Felizmente, a cifra oculta pode ser estimada. Para isso, no entanto, é necessário fazer algumas suposições ou utilizar conhecimentos a priori sobre os processos.
A forma mais simples de estimar a cifra oculta é realizando uma espécie de regra de três. No exemplo da análise de crédito, considere que temos uma base de dados com todos os casos classificados com assuntos dentro da árvore do “Direito do Consumidor”. Suponha também que todos os processos de análise de crédito foram classificados ou corretamente, ou incorretamente como “Direito do Consumidor”. Utilizando somente a parte da base que foi classificada com assuntos específicos, estimamos a proporção de casos \(p\) classificados como “Análise de Crédito”. Assim, uma estimativa do volume de processos de análise de crédito é dada por
\[ N_{\text{cred}}=N_A+N_T\times p, \text{onde} \]
- \(N_A\) é o volume de casos classificados corretamente como “Análise de Crédito”.
- \(N_T\) é o volume total de casos classificados como “Direito do Consumidor”.
- \(N_T\times p\) é a estimativa da cifra oculta.
Na nossa aplicação, isso foi feito estimando-se a probabilidade de um assunto genérico tratar da matéria empresarial, usando-se uma rede bayesiana. Para esse cálculo, utilizamos a parcela da base de dados que foi classificada corretamente e calculamos a proporção de processos empresariais para cada assunto. A cifra oculta é estimada somando-se as probabilidades obtidas.
Nossos dados originais são:
- No Foro Central Cível foram distribuídos 675 processos empresariais por ano.
- Nos demais Foros foram distribuídos 450 processos por ano.
- Total: 1.125 processos/ano.
Aplicando as correções, temos:
- No Foro Central Cível foram distribuídos 961 processos empresariais/ano.
- Nos demais Foros foram distribuídos 641 processos empresariais/ano.

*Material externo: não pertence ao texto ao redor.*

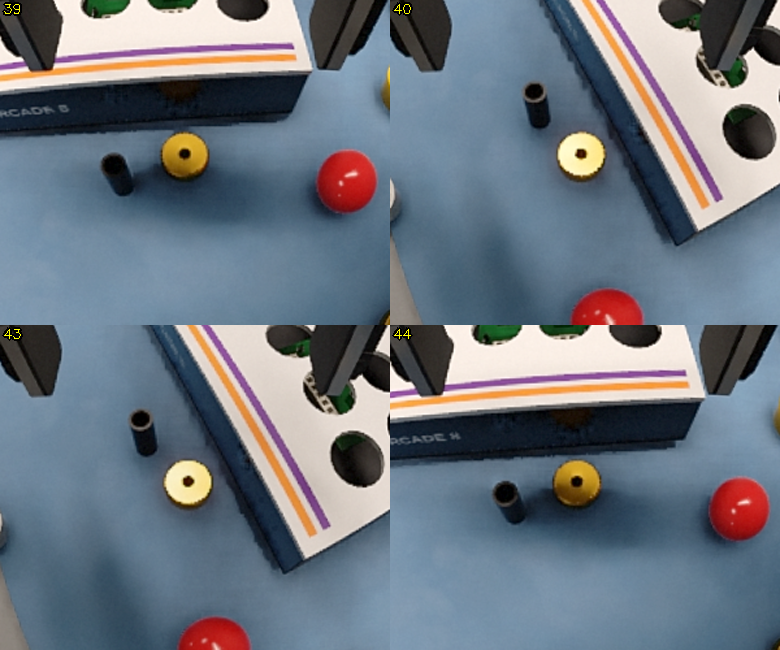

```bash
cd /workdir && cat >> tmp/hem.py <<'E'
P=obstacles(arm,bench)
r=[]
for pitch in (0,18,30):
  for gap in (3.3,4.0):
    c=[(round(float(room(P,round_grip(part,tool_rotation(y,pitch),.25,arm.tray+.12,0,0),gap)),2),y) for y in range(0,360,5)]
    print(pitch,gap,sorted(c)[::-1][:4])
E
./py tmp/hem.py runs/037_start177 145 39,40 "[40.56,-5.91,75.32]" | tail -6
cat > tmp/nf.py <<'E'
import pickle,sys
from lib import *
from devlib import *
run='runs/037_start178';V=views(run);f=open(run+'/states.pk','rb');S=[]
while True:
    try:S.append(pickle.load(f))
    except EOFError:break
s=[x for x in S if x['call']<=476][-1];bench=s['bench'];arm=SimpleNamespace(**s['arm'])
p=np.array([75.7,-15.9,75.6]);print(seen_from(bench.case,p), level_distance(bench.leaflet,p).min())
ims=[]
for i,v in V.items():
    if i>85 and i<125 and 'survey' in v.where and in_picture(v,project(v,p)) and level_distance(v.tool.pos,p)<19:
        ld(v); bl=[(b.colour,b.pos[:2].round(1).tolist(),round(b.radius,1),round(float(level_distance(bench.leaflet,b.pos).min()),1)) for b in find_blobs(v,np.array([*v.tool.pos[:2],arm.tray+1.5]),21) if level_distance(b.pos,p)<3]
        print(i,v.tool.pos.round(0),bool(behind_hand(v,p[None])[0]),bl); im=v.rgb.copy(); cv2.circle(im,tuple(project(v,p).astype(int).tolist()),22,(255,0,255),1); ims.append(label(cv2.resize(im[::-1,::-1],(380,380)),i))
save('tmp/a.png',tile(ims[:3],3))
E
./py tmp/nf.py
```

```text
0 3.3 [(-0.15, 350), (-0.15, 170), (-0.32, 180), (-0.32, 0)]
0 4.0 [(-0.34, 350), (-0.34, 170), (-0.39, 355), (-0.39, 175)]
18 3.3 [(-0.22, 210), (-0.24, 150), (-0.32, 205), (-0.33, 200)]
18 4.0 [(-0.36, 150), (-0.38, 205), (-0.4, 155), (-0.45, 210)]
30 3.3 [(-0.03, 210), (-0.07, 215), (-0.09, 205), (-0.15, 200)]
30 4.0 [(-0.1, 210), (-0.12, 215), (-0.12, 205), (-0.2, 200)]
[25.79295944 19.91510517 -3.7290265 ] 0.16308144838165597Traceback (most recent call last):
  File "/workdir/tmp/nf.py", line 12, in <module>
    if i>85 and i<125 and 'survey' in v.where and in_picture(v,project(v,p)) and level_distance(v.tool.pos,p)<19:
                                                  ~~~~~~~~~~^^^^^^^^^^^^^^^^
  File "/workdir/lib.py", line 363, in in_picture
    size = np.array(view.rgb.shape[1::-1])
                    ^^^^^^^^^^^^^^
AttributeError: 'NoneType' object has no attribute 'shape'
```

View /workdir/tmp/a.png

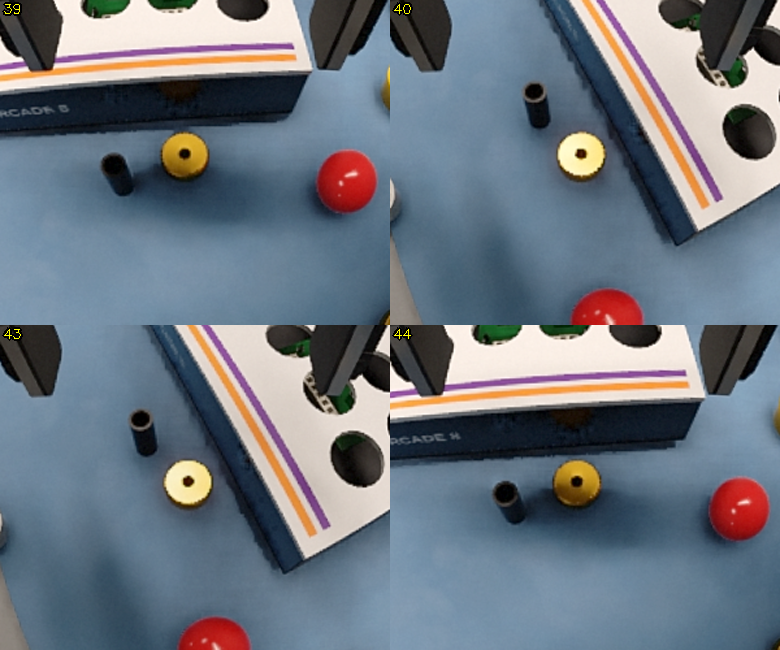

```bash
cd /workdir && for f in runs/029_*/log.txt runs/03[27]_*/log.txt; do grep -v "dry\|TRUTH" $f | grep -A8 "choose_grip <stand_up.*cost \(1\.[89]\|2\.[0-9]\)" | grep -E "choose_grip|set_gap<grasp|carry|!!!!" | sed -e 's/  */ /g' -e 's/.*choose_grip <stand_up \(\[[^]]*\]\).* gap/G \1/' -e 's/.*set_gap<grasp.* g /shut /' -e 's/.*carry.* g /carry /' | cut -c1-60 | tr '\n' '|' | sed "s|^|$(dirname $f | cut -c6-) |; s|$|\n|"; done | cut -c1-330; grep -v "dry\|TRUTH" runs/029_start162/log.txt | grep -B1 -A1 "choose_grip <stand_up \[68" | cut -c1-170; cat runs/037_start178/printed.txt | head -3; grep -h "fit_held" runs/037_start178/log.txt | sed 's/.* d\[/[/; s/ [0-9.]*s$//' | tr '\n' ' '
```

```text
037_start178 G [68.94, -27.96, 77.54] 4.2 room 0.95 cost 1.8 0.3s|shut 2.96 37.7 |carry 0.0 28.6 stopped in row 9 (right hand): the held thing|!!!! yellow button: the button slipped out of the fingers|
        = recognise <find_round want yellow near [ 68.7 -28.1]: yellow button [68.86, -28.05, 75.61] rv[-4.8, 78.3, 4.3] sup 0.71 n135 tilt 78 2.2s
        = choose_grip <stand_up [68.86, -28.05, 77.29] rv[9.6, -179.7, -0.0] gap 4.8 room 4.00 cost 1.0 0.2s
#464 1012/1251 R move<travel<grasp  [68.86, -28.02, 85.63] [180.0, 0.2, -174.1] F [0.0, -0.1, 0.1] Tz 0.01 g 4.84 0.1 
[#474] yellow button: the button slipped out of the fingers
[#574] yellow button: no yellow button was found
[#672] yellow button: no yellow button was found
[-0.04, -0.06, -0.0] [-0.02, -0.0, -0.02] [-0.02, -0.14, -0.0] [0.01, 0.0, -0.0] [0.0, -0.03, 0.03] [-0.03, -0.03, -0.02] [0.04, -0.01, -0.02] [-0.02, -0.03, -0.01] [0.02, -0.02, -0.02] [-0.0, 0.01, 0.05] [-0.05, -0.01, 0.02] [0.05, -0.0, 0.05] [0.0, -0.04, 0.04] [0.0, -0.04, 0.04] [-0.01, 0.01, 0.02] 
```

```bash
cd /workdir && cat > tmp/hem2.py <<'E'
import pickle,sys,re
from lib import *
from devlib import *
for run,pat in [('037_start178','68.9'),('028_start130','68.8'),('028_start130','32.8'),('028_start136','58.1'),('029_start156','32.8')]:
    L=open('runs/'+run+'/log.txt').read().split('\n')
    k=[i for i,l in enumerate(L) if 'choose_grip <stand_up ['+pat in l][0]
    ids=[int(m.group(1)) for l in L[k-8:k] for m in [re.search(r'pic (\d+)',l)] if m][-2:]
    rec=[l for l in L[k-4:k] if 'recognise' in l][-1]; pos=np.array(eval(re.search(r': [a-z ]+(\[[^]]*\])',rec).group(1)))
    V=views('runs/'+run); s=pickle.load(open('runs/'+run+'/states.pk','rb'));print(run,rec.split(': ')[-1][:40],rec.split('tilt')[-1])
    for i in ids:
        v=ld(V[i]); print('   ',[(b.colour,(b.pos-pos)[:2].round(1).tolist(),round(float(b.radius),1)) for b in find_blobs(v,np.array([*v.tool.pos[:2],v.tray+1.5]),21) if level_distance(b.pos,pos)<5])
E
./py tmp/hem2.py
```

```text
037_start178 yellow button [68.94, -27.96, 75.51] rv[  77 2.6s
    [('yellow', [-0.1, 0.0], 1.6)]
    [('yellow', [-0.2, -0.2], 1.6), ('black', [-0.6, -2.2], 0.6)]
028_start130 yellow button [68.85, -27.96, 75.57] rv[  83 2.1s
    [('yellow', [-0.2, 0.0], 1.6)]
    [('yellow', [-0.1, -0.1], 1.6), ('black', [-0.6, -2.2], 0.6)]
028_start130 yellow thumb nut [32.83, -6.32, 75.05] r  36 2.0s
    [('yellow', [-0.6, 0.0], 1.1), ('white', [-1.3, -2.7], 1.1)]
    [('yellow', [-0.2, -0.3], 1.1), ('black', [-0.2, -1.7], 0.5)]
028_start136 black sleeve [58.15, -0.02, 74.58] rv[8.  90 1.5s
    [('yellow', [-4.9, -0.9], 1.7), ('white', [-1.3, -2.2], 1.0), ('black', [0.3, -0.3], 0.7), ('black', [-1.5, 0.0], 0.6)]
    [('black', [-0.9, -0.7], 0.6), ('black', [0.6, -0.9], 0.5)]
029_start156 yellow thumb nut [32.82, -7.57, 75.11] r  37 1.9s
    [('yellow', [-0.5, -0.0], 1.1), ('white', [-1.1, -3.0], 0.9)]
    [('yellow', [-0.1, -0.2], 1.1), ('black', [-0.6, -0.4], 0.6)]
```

- Total: 1.602 processos/ano.
2.4.3 Voltando à complexidade
Agora vamos fazer comparações. O processo demora mais tempo como um todo?
\[ \text{Complexidade} = \text{Tempo entre distribuicao e sentenca} \]
- O processo custa mais tempo aos magistrados?
\[ \text{Complexidade} = \text{Tempo entre conclusos e decisoes} \]
Nas duas métricas, processos empresariais são mais complexos. Comparando casos de dificuldade moderada, processos empresariais custam o dobro de tempo para magistrados e 30% a mais de tempo na tramitação total.
Aplicando os critérios propostos, a carga de trabalho proporcionada pelos processos empresariais corresponde a - 2.082 processos comuns, considerando o custo em tramitação; - 3.349 processos comuns, considerando o tempo gasto pelos magistrados.